Keduanya banyak berbincang mengenai seni, budaya, hingga hubungan Indonesia dan Jepang. Kedekatan itu kemudian berkembang menjadi kisah asmara yang berujung pada pernikahan.

Setelah resmi menjadi istri Soekarno, Naoko Nemoto memperoleh nama Indonesia, Ratna Sari Dewi.

Menjadi Bagian dari Kehidupan Istana

Sebagai istri Presiden, Ratna Sari Dewi memasuki kehidupan yang sama sekali baru.

Ia harus menyesuaikan diri dengan budaya Indonesia sekaligus menjalani berbagai aktivitas kenegaraan yang melekat pada lingkungan Istana Kepresidenan.

Selain menikmati berbagai fasilitas sebagai keluarga presiden, Dewi juga menghadapi tekanan besar karena setiap aktivitasnya menjadi perhatian publik.

Sebagai perempuan asing di lingkungan politik Indonesia, ia dituntut mampu beradaptasi dengan cepat di tengah situasi nasional yang dinamis.

Kehadiran Ratna Sari Dewi Memunculkan Beragam Respons

Pernikahan Soekarno dan Ratna Sari Dewi menuai berbagai tanggapan.

Sebagian masyarakat menilai hubungan tersebut menjadi simbol semakin eratnya hubungan diplomatik Indonesia dan Jepang.

Namun, pada saat yang sama muncul pula sejumlah spekulasi yang mengaitkan keberadaan Ratna Sari Dewi dengan kepentingan politik maupun ekonomi Jepang di Indonesia. Hingga kini tidak ada bukti resmi yang menguatkan anggapan tersebut sehingga lebih dikenal sebagai bagian dari dinamika opini politik pada masa itu.

Terlepas dari berbagai pandangan tersebut, Soekarno tetap menunjukkan kedekatan dan dukungannya kepada Ratna Sari Dewi.

Baca Juga: 5 Rekomendasi Hotel di Blitar untuk Liburan Keluarga

Gejolak Politik Mengubah Segalanya

Memasuki pertengahan 1960-an, kondisi politik Indonesia mengalami perubahan besar.

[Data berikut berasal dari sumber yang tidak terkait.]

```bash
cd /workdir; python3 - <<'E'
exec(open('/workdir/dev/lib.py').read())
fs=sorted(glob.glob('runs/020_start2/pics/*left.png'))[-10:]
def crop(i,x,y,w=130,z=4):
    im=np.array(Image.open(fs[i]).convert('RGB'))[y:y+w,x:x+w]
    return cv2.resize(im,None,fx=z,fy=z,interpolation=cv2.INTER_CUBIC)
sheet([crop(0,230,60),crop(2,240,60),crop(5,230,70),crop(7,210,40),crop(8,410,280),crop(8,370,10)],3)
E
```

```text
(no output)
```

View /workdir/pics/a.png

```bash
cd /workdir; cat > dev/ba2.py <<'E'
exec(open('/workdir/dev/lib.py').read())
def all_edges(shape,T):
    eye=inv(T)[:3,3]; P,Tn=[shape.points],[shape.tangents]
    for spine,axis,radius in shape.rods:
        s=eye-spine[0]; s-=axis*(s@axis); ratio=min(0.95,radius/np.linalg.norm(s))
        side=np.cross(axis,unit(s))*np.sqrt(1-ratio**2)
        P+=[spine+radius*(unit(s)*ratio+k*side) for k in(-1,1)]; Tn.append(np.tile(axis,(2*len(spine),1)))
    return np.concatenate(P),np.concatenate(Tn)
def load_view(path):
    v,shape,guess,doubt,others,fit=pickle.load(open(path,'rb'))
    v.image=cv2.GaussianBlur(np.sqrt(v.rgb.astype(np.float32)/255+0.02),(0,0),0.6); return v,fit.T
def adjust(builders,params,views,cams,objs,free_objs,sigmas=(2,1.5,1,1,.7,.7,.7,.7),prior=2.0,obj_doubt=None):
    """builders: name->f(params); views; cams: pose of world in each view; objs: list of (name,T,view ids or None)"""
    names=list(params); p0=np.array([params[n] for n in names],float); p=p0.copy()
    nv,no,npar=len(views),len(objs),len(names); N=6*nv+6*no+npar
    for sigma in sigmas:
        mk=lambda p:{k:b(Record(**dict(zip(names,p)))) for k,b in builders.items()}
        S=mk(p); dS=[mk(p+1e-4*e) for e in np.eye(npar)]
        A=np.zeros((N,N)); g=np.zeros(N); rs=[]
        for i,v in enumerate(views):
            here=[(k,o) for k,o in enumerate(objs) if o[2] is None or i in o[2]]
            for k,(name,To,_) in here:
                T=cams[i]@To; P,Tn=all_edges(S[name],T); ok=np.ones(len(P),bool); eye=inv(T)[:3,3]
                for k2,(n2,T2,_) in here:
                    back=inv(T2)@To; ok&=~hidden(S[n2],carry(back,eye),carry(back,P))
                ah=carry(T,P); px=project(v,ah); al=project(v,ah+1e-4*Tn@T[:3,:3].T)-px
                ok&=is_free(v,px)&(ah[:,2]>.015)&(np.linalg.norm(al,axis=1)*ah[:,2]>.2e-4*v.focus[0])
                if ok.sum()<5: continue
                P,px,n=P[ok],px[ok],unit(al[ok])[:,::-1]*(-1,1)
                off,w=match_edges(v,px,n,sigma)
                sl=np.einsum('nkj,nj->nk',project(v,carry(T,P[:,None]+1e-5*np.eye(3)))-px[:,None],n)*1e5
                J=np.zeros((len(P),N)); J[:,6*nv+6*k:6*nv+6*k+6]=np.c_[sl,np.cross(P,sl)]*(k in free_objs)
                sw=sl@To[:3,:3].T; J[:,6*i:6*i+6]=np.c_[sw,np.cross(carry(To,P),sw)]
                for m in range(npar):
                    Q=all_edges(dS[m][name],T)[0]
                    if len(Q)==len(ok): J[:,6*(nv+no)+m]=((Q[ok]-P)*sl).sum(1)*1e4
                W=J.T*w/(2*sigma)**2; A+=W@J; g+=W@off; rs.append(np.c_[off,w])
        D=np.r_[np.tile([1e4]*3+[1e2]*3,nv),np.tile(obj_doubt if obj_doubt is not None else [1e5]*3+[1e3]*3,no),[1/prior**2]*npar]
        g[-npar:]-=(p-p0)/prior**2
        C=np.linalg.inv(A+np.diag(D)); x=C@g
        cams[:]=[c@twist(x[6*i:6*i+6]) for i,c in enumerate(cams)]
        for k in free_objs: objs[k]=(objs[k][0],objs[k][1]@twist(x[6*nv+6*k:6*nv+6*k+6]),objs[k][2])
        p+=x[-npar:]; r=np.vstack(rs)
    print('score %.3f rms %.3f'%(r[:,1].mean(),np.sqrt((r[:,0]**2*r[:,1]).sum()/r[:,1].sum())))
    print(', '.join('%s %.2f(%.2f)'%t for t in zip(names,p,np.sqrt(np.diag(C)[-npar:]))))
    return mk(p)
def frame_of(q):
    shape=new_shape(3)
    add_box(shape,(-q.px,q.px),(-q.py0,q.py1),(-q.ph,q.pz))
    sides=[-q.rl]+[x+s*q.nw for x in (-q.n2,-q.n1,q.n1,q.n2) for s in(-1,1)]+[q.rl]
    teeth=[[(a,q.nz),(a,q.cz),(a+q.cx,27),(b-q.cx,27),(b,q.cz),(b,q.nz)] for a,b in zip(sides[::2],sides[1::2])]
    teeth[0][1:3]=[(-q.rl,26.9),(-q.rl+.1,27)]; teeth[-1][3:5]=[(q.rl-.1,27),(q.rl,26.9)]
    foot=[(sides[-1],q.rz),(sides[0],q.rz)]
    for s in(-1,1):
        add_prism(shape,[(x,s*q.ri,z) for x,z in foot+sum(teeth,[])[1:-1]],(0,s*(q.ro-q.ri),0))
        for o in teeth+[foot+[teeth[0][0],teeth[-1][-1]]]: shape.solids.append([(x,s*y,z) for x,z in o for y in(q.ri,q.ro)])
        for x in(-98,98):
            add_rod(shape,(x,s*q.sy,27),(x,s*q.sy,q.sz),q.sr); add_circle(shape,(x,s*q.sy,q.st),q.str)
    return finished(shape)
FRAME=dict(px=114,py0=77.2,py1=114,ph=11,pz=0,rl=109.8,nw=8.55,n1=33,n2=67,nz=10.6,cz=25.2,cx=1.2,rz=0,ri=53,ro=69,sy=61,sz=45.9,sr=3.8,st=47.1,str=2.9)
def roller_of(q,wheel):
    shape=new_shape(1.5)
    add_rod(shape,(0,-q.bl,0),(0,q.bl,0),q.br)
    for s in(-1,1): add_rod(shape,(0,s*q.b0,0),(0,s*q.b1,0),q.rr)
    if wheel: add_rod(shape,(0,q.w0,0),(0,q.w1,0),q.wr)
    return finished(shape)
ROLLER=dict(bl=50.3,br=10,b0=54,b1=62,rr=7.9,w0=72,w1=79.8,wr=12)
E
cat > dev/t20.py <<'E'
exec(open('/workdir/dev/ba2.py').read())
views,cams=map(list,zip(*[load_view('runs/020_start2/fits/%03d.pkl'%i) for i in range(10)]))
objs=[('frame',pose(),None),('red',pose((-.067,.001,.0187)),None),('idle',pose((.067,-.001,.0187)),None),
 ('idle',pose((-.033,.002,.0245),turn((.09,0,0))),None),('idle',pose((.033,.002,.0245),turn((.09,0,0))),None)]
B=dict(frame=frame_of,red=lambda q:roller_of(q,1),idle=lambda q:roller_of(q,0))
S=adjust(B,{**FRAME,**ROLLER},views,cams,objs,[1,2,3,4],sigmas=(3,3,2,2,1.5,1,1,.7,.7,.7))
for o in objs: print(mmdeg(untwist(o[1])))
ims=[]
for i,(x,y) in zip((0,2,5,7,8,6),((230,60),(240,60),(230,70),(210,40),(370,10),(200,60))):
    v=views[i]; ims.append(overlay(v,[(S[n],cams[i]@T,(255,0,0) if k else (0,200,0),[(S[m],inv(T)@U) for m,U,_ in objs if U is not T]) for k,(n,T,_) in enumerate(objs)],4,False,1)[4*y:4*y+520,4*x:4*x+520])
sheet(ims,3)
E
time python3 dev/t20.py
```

Peristiwa Gerakan 30 September 1965 (G30S) menjadi titik balik yang melemahkan posisi Soekarno sebagai kepala negara. Dalam beberapa tahun berikutnya, kekuasaan beralih kepada pemerintahan Orde Baru yang dipimpin Soeharto.

Perubahan politik tersebut membawa dampak langsung terhadap kehidupan keluarga Soekarno.

Ratna Sari Dewi berada dalam situasi yang semakin sulit. Selain menghadapi tekanan politik, ia juga harus mempertimbangkan keselamatan dirinya di tengah perubahan kekuasaan yang berlangsung cepat.

Memilih Kembali ke Jepang

Di tengah kondisi yang tidak menentu, Ratna Sari Dewi akhirnya memutuskan kembali ke Jepang.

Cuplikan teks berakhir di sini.